Kemudian semua kertas terkumpul. Wajah-wajah mereka penasaran. Kantuk dari sisa belajar sebelumnya dengan guru Fikih mereka mulai hilang. Mata mereka membesar. Akupun memilah kertas yang bertulis nilai 94, 92, 90, 88, dan seterusnya. Nilai terendah 83. Namun aku menemukan dua kertas. Satu bertulis tidak ingat dan satu bertulis belum tahu.
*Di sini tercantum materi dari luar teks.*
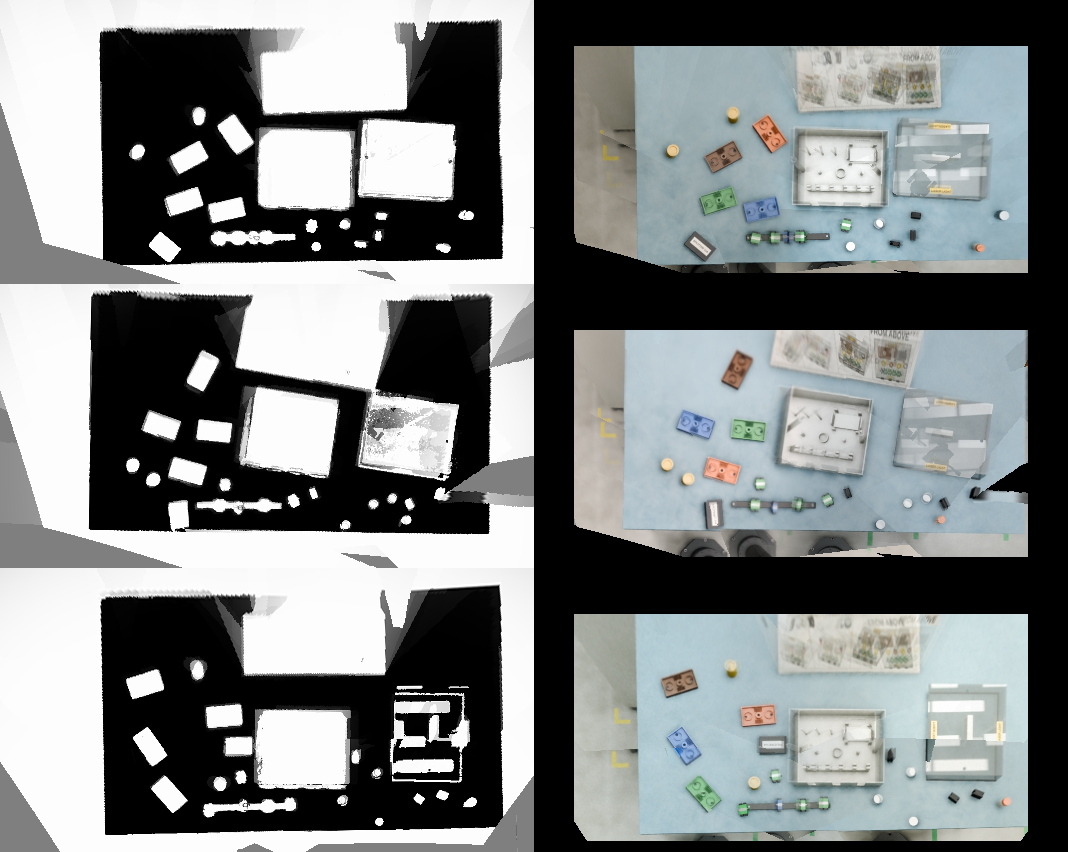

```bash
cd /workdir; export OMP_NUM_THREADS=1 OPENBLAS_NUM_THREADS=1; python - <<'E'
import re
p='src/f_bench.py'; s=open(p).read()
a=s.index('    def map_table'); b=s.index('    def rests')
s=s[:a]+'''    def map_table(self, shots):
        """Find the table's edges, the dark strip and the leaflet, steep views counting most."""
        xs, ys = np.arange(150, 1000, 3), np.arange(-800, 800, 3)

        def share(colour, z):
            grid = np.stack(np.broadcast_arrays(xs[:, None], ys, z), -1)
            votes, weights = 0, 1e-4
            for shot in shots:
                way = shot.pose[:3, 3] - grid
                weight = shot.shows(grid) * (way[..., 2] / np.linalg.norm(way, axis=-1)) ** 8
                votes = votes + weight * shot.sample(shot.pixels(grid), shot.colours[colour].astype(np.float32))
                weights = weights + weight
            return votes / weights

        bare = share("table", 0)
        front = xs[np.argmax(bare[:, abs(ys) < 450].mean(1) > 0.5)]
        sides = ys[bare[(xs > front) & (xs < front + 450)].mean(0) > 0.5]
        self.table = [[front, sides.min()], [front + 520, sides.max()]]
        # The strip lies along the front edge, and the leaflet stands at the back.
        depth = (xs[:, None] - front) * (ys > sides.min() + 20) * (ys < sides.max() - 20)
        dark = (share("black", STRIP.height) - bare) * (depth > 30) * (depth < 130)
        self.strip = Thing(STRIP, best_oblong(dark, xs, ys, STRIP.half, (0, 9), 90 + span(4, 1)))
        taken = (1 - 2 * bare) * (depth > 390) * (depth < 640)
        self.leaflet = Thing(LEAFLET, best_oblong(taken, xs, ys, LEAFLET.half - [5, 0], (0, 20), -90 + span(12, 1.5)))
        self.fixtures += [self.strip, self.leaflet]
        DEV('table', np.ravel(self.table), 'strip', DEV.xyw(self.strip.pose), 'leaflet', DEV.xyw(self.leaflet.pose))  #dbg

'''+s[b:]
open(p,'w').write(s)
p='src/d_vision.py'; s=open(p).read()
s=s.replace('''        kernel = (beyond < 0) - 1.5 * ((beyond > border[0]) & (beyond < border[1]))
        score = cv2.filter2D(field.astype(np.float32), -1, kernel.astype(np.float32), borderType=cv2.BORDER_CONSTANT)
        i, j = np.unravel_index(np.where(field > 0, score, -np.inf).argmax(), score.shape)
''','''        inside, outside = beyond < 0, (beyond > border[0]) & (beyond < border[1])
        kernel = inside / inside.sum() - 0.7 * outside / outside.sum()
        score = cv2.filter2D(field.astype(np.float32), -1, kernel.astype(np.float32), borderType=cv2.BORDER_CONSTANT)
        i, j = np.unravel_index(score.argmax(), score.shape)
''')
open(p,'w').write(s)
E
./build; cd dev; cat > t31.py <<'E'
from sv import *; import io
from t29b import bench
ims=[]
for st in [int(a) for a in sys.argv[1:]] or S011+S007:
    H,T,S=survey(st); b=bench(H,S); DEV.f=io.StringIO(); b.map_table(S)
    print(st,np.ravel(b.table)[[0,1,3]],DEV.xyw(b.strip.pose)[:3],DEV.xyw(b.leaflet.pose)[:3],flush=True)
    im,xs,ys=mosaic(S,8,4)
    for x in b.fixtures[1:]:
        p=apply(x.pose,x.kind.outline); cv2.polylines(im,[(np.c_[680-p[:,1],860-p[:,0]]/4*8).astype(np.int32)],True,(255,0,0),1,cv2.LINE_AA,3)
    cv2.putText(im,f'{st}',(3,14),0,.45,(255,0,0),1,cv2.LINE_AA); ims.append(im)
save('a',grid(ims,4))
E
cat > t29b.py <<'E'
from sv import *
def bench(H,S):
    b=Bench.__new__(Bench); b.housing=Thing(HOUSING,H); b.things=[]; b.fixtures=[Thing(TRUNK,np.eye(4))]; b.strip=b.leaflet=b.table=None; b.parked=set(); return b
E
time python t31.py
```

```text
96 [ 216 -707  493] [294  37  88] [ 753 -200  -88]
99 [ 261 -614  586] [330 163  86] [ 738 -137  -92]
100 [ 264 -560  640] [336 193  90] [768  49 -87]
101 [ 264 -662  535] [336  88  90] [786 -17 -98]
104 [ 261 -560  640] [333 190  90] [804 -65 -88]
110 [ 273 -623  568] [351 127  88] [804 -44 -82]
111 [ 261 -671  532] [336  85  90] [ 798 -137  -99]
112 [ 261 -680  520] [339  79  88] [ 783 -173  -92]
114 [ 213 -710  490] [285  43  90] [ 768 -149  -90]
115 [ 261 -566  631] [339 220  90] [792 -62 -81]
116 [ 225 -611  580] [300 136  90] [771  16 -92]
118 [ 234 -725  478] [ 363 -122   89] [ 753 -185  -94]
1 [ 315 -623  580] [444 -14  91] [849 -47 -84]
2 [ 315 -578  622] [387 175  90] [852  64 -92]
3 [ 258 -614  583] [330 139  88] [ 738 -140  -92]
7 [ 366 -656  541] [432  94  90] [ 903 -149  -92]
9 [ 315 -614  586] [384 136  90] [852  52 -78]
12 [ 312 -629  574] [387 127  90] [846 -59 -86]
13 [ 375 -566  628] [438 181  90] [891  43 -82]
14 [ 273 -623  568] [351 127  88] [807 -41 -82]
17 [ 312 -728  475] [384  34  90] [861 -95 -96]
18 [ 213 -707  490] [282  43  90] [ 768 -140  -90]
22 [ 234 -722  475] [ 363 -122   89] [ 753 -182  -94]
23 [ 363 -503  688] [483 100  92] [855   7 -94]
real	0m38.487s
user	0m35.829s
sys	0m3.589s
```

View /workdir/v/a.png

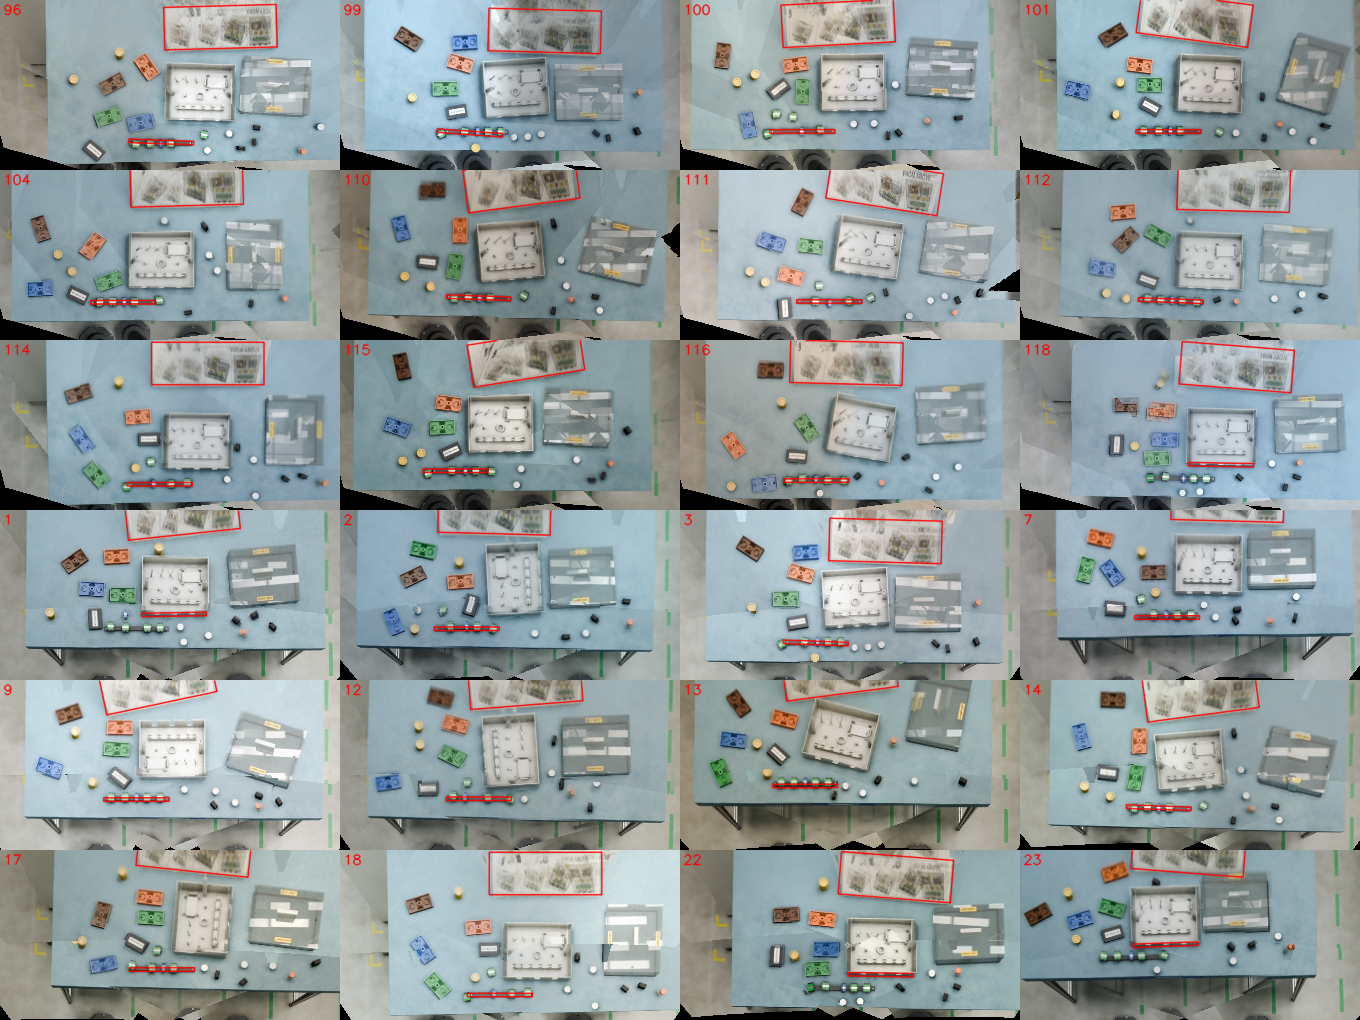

"Oke keren. 29 siswa memiliki nilai. Berarti smart. Memiliki empati dan mencintai diri sendiri. Peduli kepada ibu guru. Sedang yang dua lagi nampaknya belum keren karena tak mencintai diri sendiri atau belum peduli akan diri sendiri.
Agar sukses kita harus tau nilai rapor kita Nak. Bahkan boleh protes. Nilaiku kok rendah?
Kulanjutkan dengan nada yang lebih hangat, “Anak-anak, kalian tahu tidak, mengingat nilai itu bukan sekadar mengingat angka di atas kertas. Nilai itu cerminan usaha kalian, seberapa jauh kalian memahami, dan seberapa peduli kalian pada hasil belajar bahasa Indonesia.
Nilai yang bagus itu membanggakan, tapi nilai yang kurang juga bukan akhir dari segalanya. Yang penting, kalian tahu di mana posisi kalian dan apa yang harus diperbaiki.”
Aku melihat ke dua siswa yang tulisannya membuatku berhenti tadi. “Kalian yang menulis ‘tidak ingat’ dan ‘belum tahu,’ ibu tidak marah, kok. Tapi ibu ingin tahu, apa alasan yang sebenarnya membuat kalian menulis itu? Coba renungkan, Nak! Masak nilai rapor sendiri tak hafal? Gimana mau protes atau mengeritik Bu Guru.
Untuk sukses, kita harus tahu nilai rapor kita. Agar kita tahu kekuatan dan kelemahan kita. Bahkan jika merasa ada yang salah, kalian boleh bertanya, ‘Nilai saya kok rendah, Bu?’ Sebab itu adalah langkah pertama untuk mencintai diri sendiri—mengenali diri, lalu memperbaikinya.”
"Bu, saya tak tahu nilai karena belum terima rapor, Bu!"
"Mengapa, Nak?"
"Saya ikut camp tahfizh, Bu."
"Keren. Jawabku. Izin ma wali kelas,Nak?" Lanjutku bertanya. Ia balas mengangguk. Adapun siswa bernama Baim betul lupa berapa nilai rapornya.